No hay, pues, ningún dato sólido que avale la idea de la reducción del 35% de mortalidad. Tampoco nada que asegure que estamos, realmente, ante un momento histórico. La forma más cabal de entender todo lo que está envolviendo al plasma sanguíneo en las últimas semanas nos devuelve, de nuevo, a la "carrera biotecnológica" por encontrar tratamientos y vacunas. En este caso, con un elemento extra: el hecho de que a principios de noviembre, en EEUU se celebrarán elecciones presidenciales y, a medida que la pandemia crece en el país norteamericano, empieza a ser uno de los temas centrales de la campaña.

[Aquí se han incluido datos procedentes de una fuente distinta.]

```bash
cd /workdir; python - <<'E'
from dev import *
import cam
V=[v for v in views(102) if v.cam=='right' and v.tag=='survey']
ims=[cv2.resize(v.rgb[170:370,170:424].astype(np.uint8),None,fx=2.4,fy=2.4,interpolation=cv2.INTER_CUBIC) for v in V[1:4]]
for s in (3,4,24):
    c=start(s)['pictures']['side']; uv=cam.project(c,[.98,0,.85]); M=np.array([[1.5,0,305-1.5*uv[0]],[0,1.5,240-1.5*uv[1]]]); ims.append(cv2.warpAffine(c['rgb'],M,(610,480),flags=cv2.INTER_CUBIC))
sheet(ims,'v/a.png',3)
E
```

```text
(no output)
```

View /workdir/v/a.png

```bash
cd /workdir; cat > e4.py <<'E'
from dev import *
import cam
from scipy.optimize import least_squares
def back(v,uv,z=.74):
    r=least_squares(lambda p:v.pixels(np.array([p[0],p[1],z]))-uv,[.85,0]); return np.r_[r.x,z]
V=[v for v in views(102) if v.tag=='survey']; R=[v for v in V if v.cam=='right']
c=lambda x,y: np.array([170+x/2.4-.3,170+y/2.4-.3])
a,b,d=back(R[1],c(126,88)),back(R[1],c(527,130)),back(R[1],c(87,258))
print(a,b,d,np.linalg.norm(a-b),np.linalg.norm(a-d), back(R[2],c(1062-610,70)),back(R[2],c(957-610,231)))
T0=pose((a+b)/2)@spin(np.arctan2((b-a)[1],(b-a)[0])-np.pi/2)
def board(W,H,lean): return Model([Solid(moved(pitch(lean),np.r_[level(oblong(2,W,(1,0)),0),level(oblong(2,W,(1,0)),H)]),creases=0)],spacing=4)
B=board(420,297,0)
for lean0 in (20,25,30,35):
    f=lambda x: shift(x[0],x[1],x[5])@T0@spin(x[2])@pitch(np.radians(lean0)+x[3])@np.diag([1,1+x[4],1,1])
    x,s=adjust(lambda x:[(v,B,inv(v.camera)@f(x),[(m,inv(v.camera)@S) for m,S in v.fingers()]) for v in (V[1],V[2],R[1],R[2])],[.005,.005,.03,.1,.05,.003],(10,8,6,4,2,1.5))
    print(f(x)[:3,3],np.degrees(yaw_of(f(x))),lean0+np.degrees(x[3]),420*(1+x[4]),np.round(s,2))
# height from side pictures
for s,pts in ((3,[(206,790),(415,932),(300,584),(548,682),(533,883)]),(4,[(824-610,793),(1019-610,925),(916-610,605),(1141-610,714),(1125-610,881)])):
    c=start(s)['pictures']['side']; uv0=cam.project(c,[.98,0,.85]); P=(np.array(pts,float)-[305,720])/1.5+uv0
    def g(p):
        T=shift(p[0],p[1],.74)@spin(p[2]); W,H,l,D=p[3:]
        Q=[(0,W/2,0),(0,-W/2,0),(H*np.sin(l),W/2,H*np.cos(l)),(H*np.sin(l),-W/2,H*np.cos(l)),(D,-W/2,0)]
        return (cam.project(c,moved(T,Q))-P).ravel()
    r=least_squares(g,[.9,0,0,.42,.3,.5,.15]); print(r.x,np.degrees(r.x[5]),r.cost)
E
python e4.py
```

Por lo que sabemos, es posible que el 'plasma convaleciente' acabe convirtiéndose en un herramienta estándar en el tratamiento del COVID-19. También es posible que acabe abandonado en un rincón de la historia. El tiempo nos dirá. No obstante, la lección más importante que podemos aprender es sobre cómo los mecanismos de aprobación de vacunas y tratamientos están sometidos a muchas presiones y fricciones que amenazan con afectar a la confianza de la sociedad en agencias y autoridades sanitarias. Ya sean estas presiones internas o externas, es algo a tener muy en cuenta.

No está muy claro cuál será la resolución de este conflicto, ni qué pasará después; pero sí que parece claro que uno de los grandes temas de la ciencia post-pandemia será el de la reconstrucción de sus estructuras, procedimientos y mecanismos para hacerlos más trasparentes, más resilientes y más robustos de cara al futuro.